Los Gardiner se quedaron solo una noche en Longbourn, y salieron la mañana siguiente con Elizabeth en busca de novedad y diversión. Una satisfacción era segura: la de su compatibilidad como compañeros; una compatibilidad que abarcaba salud y carácter para soportar los inconvenientes⁠—alegría para realzar cada placer⁠—y afecto e inteligencia, que podían suplirlo por sí mismos si había decepciones fuera.

No es el objeto de esta obra dar una descripción de Derbyshire, ni de ninguno de los lugares notables por los que discurrió su ruta hacia allí; Oxford, Blenheim, Warwick, Kenelworth, Birmingham, etc., son suficientemente conocidos.

Una pequeña parte de Derbyshire es de lo único que ahora se trata.

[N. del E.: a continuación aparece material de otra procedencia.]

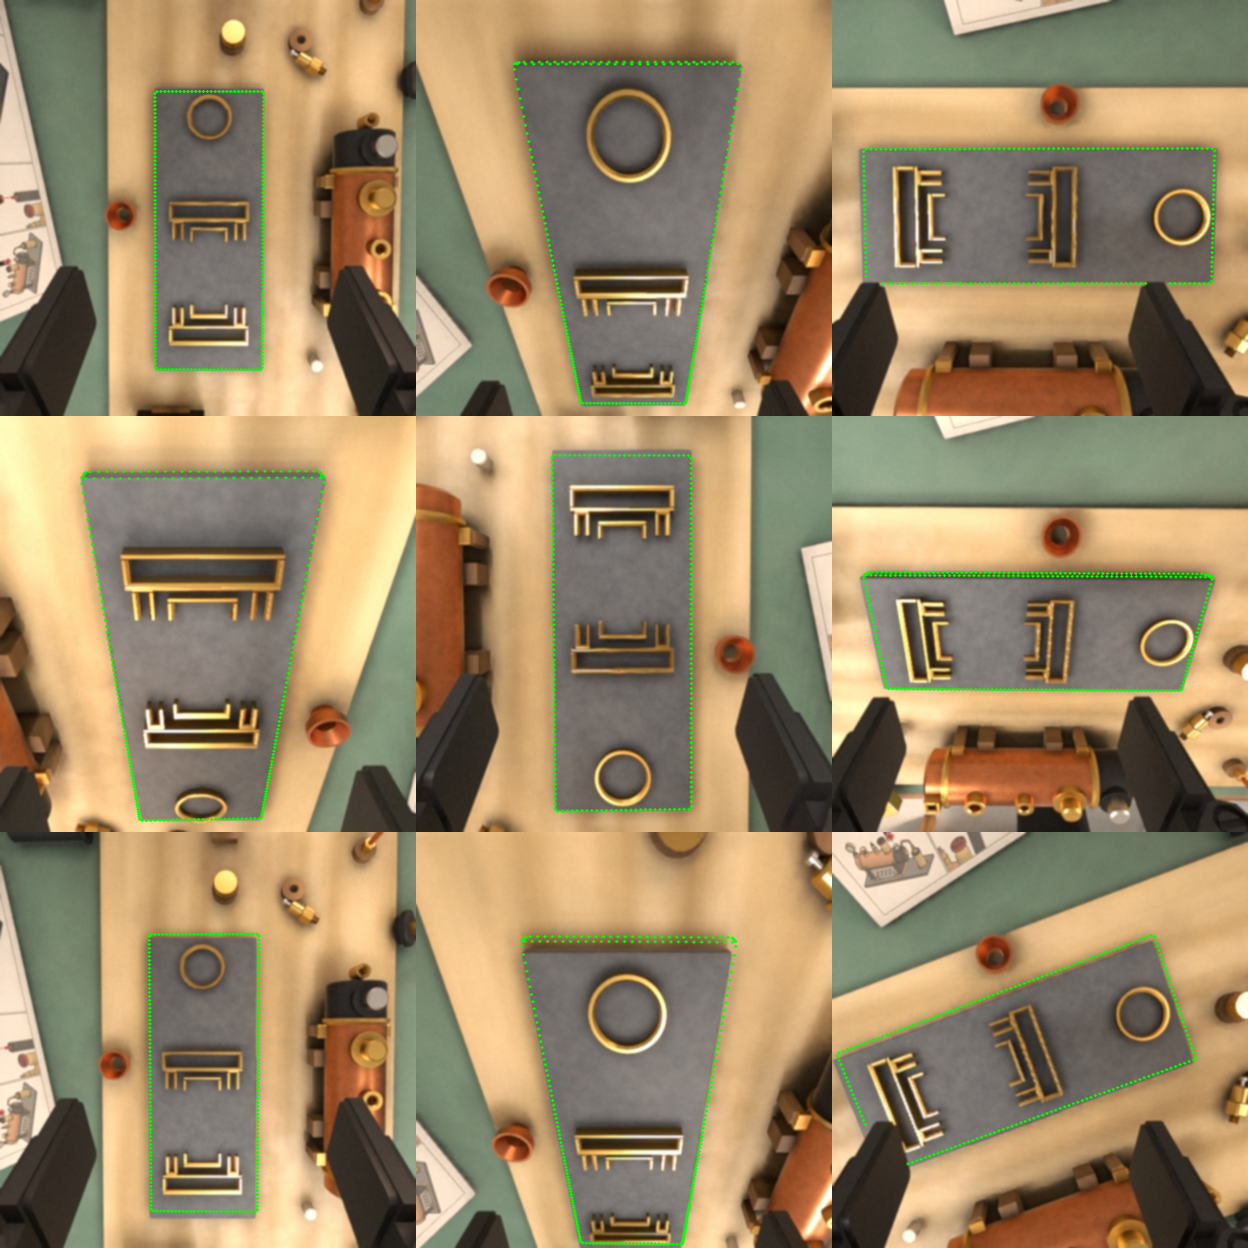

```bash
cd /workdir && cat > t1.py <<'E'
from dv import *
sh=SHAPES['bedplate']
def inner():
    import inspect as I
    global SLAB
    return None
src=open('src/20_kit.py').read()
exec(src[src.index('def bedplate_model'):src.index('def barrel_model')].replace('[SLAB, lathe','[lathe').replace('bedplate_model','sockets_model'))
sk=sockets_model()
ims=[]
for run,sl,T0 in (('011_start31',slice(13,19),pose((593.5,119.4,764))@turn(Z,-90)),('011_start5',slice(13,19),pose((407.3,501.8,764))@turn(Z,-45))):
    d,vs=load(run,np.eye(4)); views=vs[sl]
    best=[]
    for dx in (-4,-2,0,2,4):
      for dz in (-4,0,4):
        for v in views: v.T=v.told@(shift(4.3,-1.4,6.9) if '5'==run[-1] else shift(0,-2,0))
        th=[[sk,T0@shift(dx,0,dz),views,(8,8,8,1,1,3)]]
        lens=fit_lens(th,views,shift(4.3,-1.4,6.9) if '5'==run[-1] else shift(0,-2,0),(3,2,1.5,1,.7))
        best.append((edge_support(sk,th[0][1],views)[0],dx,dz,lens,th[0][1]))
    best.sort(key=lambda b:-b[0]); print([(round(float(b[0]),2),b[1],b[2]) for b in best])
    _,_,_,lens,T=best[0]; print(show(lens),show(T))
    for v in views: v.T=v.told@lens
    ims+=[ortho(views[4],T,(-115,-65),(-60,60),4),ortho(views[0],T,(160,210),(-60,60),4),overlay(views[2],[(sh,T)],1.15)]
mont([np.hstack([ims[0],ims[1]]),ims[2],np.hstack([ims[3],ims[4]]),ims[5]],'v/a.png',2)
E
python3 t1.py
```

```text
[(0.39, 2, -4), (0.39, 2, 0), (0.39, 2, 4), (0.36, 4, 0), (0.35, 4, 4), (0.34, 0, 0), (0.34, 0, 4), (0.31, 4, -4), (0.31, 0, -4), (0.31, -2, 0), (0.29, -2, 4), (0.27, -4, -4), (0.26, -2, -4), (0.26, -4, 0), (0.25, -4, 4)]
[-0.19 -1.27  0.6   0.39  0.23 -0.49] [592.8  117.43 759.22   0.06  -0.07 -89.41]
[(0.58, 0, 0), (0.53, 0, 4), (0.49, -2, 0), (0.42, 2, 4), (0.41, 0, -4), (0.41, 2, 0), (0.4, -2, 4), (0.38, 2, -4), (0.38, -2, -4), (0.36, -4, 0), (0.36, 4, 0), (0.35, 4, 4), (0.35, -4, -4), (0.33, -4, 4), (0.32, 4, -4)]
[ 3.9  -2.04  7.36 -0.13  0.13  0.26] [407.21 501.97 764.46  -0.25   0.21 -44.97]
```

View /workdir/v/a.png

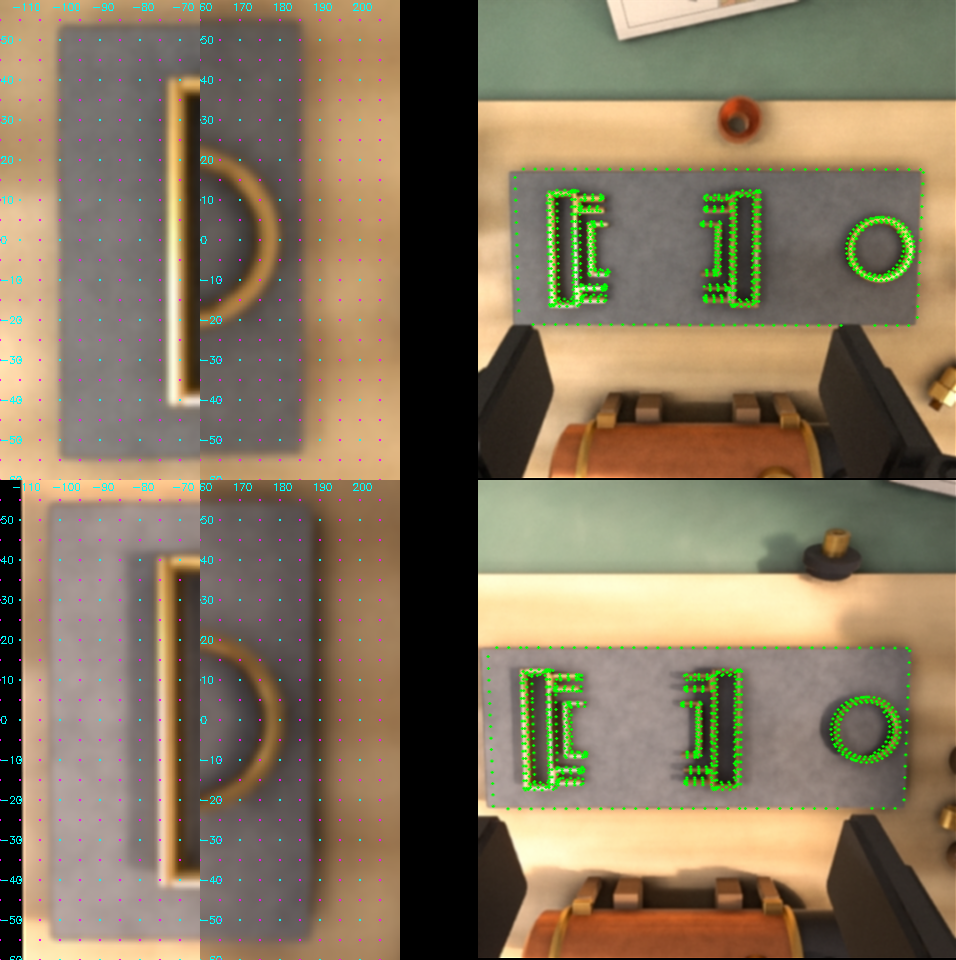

Hacia el pequeño pueblo de Lambton, escenario de la anterior residencia de la señora Gardiner, y donde hacía poco había sabido que aún conservaba algunos conocidos, encaminaron sus pasos, después de haber visto todas las principales maravillas de la región; y a menos de cinco millas de Lambton, Elizabeth se enteró por su tía de que se encontraba Pemberley.

No quedaba en su camino directo, sino a una o dos millas de él, a lo sumo.

Al hablar de su ruta la tarde anterior, la señora Gardiner expresó su deseo de volver a ver el lugar. El señor Gardiner manifestó su buena disposición, y a Elizabeth se le pidió su aprobación.